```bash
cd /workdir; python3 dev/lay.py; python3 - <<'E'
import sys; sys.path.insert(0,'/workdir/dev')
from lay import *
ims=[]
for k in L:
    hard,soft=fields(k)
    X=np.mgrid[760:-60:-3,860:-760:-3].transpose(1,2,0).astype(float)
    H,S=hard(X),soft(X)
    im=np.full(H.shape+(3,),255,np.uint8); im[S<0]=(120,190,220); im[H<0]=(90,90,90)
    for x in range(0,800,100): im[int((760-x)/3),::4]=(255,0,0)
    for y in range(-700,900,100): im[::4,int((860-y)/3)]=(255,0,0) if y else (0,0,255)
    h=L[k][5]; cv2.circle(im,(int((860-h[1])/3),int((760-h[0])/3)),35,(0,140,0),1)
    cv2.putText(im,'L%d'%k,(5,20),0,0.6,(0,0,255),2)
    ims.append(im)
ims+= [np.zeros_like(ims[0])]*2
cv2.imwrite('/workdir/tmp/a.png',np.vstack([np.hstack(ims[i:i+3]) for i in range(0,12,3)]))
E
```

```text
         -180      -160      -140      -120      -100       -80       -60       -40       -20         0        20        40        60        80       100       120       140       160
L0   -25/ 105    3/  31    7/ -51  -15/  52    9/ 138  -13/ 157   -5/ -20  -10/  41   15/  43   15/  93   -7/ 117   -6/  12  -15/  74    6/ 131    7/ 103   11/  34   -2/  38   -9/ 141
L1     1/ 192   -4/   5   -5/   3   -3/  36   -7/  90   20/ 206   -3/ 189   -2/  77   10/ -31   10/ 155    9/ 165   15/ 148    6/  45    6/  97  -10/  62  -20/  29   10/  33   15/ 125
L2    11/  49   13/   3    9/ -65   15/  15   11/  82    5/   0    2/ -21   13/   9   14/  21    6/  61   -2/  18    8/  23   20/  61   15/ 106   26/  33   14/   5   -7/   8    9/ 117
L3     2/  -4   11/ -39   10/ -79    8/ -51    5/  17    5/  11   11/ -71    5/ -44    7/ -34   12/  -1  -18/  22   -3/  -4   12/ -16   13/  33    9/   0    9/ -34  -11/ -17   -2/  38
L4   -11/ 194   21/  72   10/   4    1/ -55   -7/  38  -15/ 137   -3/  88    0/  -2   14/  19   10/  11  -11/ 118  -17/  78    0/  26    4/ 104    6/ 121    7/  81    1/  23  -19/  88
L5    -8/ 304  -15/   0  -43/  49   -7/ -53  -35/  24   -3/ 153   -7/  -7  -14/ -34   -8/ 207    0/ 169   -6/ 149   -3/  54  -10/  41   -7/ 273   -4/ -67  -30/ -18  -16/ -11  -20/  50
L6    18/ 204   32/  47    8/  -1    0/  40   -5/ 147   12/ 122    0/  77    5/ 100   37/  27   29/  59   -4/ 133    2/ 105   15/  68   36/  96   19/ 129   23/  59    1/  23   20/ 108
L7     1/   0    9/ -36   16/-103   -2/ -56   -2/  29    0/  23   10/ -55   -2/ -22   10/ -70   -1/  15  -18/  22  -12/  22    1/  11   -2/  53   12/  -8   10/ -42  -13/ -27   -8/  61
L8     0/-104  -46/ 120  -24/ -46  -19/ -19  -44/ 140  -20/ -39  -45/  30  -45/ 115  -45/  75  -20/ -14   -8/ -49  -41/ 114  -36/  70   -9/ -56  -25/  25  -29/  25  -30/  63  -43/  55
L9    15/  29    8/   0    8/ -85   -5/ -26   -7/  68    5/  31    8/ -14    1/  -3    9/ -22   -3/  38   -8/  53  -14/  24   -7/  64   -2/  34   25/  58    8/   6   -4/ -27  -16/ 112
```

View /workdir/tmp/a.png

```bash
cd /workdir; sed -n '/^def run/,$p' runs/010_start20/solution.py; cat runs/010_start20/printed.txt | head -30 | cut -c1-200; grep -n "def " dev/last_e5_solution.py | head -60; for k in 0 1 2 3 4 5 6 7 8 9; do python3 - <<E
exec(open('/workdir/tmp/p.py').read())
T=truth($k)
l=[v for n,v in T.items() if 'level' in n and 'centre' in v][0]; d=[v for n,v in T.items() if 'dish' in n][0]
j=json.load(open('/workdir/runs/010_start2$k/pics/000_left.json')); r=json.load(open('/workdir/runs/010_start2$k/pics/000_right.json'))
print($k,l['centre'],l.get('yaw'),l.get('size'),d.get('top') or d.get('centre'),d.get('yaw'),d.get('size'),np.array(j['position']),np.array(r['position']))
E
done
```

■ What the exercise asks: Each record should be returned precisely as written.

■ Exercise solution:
```bash
cd /workdir; python3 dev/lay.py; python3 - <<'E'
import sys; sys.path.insert(0,'/workdir/dev')
from lay import *
ims=[]
for k in L:
    hard,soft=fields(k)
    X=np.mgrid[760:-60:-3,860:-760:-3].transpose(1,2,0).astype(float)
    H,S=hard(X),soft(X)
    im=np.full(H.shape+(3,),255,np.uint8); im[S<0]=(120,190,220); im[H<0]=(90,90,90)
    for x in range(0,800,100): im[int((760-x)/3),::4]=(255,0,0)
    for y in range(-700,900,100): im[::4,int((860-y)/3)]=(255,0,0) if y else (0,0,255)
    h=L[k][5]; cv2.circle(im,(int((860-h[1])/3),int((760-h[0])/3)),35,(0,140,0),1)
    cv2.putText(im,'L%d'%k,(5,20),0,0.6,(0,0,255),2)
    ims.append(im)
ims+= [np.zeros_like(ims[0])]*2
cv2.imwrite('/workdir/tmp/a.png',np.vstack([np.hstack(ims[i:i+3]) for i in range(0,12,3)]))
E
```

```text
         -180      -160      -140      -120      -100       -80       -60       -40       -20         0        20        40        60        80       100       120       140       160
L0   -25/ 105    3/  31    7/ -51  -15/  52    9/ 138  -13/ 157   -5/ -20  -10/  41   15/  43   15/  93   -7/ 117   -6/  12  -15/  74    6/ 131    7/ 103   11/  34   -2/  38   -9/ 141
L1     1/ 192   -4/   5   -5/   3   -3/  36   -7/  90   20/ 206   -3/ 189   -2/  77   10/ -31   10/ 155    9/ 165   15/ 148    6/  45    6/  97  -10/  62  -20/  29   10/  33   15/ 125
L2    11/  49   13/   3    9/ -65   15/  15   11/  82    5/   0    2/ -21   13/   9   14/  21    6/  61   -2/  18    8/  23   20/  61   15/ 106   26/  33   14/   5   -7/   8    9/ 117
L3     2/  -4   11/ -39   10/ -79    8/ -51    5/  17    5/  11   11/ -71    5/ -44    7/ -34   12/  -1  -18/  22   -3/  -4   12/ -16   13/  33    9/   0    9/ -34  -11/ -17   -2/  38
L4   -11/ 194   21/  72   10/   4    1/ -55   -7/  38  -15/ 137   -3/  88    0/  -2   14/  19   10/  11  -11/ 118  -17/  78    0/  26    4/ 104    6/ 121    7/  81    1/  23  -19/  88
L5    -8/ 304  -15/   0  -43/  49   -7/ -53  -35/  24   -3/ 153   -7/  -7  -14/ -34   -8/ 207    0/ 169   -6/ 149   -3/  54  -10/  41   -7/ 273   -4/ -67  -30/ -18  -16/ -11  -20/  50
L6    18/ 204   32/  47    8/  -1    0/  40   -5/ 147   12/ 122    0/  77    5/ 100   37/  27   29/  59   -4/ 133    2/ 105   15/  68   36/  96   19/ 129   23/  59    1/  23   20/ 108
L7     1/   0    9/ -36   16/-103   -2/ -56   -2/  29    0/  23   10/ -55   -2/ -22   10/ -70   -1/  15  -18/  22  -12/  22    1/  11   -2/  53   12/  -8   10/ -42  -13/ -27   -8/  61
L8     0/-104  -46/ 120  -24/ -46  -19/ -19  -44/ 140  -20/ -39  -45/  30  -45/ 115  -45/  75  -20/ -14   -8/ -49  -41/ 114  -36/  70   -9/ -56  -25/  25  -29/  25  -30/  63  -43/  55
L9    15/  29    8/   0    8/ -85   -5/ -26   -7/  68    5/  31    8/ -14    1/  -3    9/ -22   -3/  38   -8/  53  -14/  24   -7/  64   -2/  34   25/  58    8/   6   -4/ -27  -16/ 112
```

View /workdir/tmp/a.png

```bash
cd /workdir; sed -n '/^def run/,$p' runs/010_start20/solution.py; cat runs/010_start20/printed.txt | head -30 | cut -c1-200; grep -n "def " dev/last_e5_solution.py | head -60; for k in 0 1 2 3 4 5 6 7 8 9; do python3 - <<E
exec(open('/workdir/tmp/p.py').read())
T=truth($k)
l=[v for n,v in T.items() if 'level' in n and 'centre' in v][0]; d=[v for n,v in T.items() if 'dish' in n][0]
j=json.load(open('/workdir/runs/010_start2$k/pics/000_left.json')); r=json.load(open('/workdir/runs/010_start2$k/pics/000_right.json'))
print($k,l['centre'],l.get('yaw'),l.get('size'),d.get('top') or d.get('centre'),d.get('yaw'),d.get('size'),np.array(j['position']),np.array(r['position']))
E
done
```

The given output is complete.